Numa noite de segunda-feira na Lapa, a projeção da obra de Penoni, ainda que em larga escala, estava mais próxima da calçada e de quem passava por ali. Sem concorrer com outros burburinhos, o vídeo pôde criar um campo de experiências diferente do que seria numa galeria, reunindo não só artistas e atuantes desse circuito, como também equipe da mostra, os ciclistas convidados pelo Passeio Completo, além de transeuntes, trabalhadores da área e moradores de rua, que pararam ali para compartilhar dessa mesma coletividade instantânea. Fora da agenda saturada do fim de semana, Circuito pôde criar um movimento inusitado de encontro. Esse público, ao mesmo tempo esperado e inesperado, reuniu indivíduos e grupos a princípio desconectados, que puderam se tornar visíveis uns para os outros, e estabelecer diálogos, perguntar e manifestar suas impressões sobre o trabalho com o artista e co-espectadores.

As grandes cidades são favoráveis à distração que chamamos de deriva. A deriva é uma técnica do andar sem rumo. Ela se mistura à influência do cenário. Todas as casas são belas. A arquitetura deve se tornar apaixonante. Nós não saberíamos considerar tipos de construção menores. O novo urbanismo é inseparável das transformações econômicas e sociais felizmente inevitáveis. É possível se pensar que as reinvidicações revolucionárias de uma época correspondem à idéia que essa época tem da felicidade. A valorização dos lazeres não é uma brincadeira. Nós insistimos que é preciso se inventar novos jogos”. (2)

Da temporalidade interior (automática) do caminhante urbano até a vivência da temporalidade própria do vídeo, vivia-se uma possível situação de desvio das rotas programadas dos transeuntes, a partir da qual o olhar podia ter uma duração, também compartilhada com o ritmo próprio da cidade. Nesse sentido, Circuito pôde ser experimentado como cápsula de tempo: fluxo de tempo “virtual”, atravessando o fluxo real de toda a trama de movimentos em torno da paisagem.

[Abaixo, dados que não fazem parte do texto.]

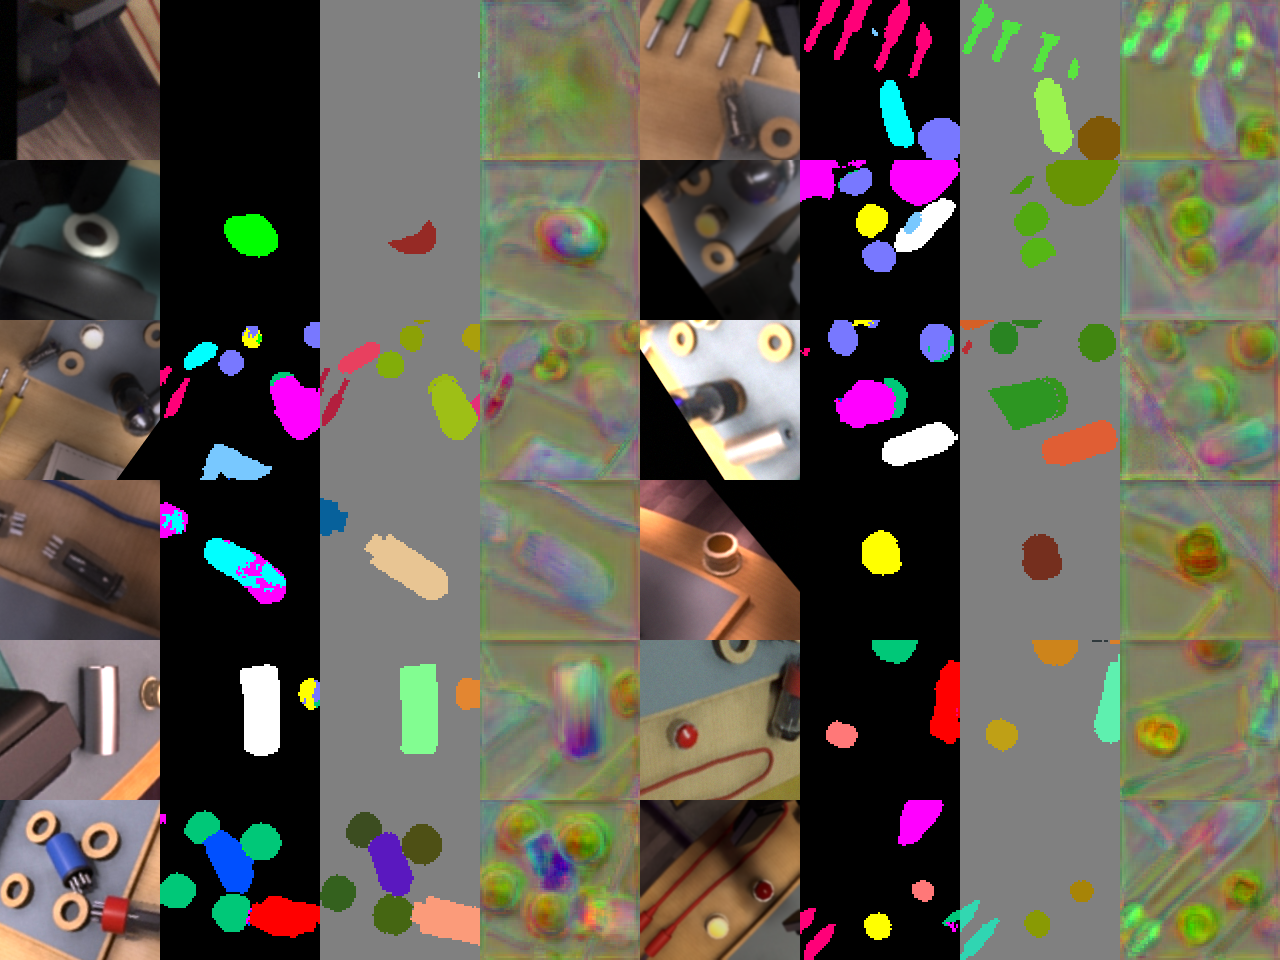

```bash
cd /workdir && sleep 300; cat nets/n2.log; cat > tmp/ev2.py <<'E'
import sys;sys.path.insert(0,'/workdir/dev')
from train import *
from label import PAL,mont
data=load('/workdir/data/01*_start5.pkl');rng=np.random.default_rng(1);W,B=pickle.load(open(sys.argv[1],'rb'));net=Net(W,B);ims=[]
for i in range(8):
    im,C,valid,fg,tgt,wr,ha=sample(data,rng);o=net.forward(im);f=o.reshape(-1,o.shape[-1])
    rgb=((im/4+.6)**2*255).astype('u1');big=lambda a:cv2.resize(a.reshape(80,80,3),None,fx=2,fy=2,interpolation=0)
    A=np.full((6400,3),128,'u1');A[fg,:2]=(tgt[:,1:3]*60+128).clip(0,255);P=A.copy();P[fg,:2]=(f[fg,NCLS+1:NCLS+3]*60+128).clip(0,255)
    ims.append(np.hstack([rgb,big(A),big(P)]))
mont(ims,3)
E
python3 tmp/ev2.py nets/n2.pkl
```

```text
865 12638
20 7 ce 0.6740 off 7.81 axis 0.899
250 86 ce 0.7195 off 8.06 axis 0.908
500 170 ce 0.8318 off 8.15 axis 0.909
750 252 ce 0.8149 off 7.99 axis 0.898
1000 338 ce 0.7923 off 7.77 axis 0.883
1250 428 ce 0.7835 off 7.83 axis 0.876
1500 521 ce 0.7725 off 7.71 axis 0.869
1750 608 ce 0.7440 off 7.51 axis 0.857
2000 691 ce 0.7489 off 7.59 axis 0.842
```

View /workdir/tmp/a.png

Tendo o artista realmente vivido suas acrobacias, exposto assim em tantos lugares abertos da cidade, inclusive a praça Marechal Floriano, na Cinelândia, seu trabalho, quando devolveu corpo e paisagem para a cidade na projeção, me fez refletir também sobre a normatização dos corpos em movimento no espaço urbano. Se andamos “retiliniamente”, e de preferência com um rumo e ritmo definidos, estamos, por assim dizer, seguindo uma normalidade no tráfego pedestre. Onde pressupõe-se essa espécie de manual coreográfico social, introjetado nos indivíduos, a dança ou o movimento inusitado e performático entram de imediato no mundo das atrações, onde subentende-se antes de tudo a “proposta” de ser assistido por um espectador (passivo ou “interativo”) - também regra desse manual hipotético, e que pode envolver mais uma vez a concessão das autoridades para que possa ocupar o chamado “espaço público”.

Por outro lado, é interessante observar como essas atuações “espetaculares” do corpo são apropriadas e reinventadas por vários “habitantes cotidianos” do espaço público, a exemplo dos tantos vendedores ambulantes no centro da cidade, no teatro do embate corpo a corpo pela sobrevivência, e outros jogos de cintura do subemprego no Brasil. Outros exemplos interessantes, são as jams de contato e improvisação ao ar livre e a arte do deslocamento dos parkours, que vão fundo na interface corpo-cidade. Quais as possibilidades e limites desses potentes “corpos detournements”, na transgressão dos automatismos dos movimentos humanos pela cidade?



Moana Mayall
VideUrbe
Rio de Janeiro, 2011


____

1 FOUCAULT, Michel. Espacios Diferentes.